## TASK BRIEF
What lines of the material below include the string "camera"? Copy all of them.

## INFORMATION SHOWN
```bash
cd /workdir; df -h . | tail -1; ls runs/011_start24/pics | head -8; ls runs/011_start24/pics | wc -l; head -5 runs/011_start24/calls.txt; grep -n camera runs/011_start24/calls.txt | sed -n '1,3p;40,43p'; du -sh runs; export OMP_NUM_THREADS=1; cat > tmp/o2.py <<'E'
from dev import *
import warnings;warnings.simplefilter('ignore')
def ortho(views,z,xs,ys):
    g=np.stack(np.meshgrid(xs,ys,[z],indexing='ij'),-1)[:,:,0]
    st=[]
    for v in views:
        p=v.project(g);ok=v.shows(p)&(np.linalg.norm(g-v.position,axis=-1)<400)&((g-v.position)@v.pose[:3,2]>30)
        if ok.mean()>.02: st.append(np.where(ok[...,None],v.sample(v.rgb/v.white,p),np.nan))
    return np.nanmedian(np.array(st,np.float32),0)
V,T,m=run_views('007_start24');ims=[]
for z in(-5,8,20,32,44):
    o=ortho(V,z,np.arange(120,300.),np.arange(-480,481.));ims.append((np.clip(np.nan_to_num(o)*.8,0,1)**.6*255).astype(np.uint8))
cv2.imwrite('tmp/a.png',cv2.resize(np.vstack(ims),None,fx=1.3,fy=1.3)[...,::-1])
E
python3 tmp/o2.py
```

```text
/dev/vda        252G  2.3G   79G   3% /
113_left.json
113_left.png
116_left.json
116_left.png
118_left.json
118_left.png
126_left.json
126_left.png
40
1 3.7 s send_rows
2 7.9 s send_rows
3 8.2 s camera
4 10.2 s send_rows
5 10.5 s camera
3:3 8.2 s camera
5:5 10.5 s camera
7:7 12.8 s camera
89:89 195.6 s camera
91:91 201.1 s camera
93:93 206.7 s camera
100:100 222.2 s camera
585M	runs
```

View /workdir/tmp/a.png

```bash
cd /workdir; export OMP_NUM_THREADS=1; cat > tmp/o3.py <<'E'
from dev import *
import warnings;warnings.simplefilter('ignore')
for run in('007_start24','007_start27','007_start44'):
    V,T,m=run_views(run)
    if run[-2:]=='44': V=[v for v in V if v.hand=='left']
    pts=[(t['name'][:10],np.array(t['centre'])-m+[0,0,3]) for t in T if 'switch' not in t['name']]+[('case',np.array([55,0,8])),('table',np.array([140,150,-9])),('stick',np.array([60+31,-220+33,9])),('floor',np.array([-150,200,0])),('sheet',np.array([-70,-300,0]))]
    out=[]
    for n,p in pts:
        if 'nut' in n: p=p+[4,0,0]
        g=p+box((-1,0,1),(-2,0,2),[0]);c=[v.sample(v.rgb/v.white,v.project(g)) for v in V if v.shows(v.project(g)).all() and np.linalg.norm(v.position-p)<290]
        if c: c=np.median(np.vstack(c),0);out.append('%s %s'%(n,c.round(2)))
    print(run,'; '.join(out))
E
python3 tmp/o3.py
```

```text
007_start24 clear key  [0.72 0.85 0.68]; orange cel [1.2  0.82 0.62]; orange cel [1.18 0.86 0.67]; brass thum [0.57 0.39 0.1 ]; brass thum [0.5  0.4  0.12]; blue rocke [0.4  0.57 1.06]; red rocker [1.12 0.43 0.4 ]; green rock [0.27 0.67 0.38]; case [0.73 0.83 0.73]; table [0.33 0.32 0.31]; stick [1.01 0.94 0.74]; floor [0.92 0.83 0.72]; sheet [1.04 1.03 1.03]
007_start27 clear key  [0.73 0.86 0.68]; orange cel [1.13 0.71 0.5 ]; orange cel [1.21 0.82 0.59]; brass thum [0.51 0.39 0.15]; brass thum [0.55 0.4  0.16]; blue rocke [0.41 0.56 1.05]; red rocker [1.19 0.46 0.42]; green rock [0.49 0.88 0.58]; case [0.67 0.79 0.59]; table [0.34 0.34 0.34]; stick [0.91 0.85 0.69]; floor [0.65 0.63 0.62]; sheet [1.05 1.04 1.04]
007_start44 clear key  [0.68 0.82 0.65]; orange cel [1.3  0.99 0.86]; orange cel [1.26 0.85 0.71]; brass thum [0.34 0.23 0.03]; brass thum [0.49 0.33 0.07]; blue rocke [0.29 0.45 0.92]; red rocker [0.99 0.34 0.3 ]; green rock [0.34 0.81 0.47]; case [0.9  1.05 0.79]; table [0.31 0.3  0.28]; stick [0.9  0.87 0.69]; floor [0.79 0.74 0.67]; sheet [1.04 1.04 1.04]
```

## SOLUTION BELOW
cd /workdir; df -h . | tail -1; ls runs/011_start24/pics | head -8; ls runs/011_start24/pics | wc -l; head -5 runs/011_start24/calls.txt; grep -n camera runs/011_start24/calls.txt | sed -n '1,3p;40,43p'; du -sh runs; export OMP_NUM_THREADS=1; cat > tmp/o2.py <<'E'
3 8.2 s camera
5 10.5 s camera
3:3 8.2 s camera
5:5 10.5 s camera
7:7 12.8 s camera
89:89 195.6 s camera
91:91 201.1 s camera
93:93 206.7 s camera
100:100 222.2 s camera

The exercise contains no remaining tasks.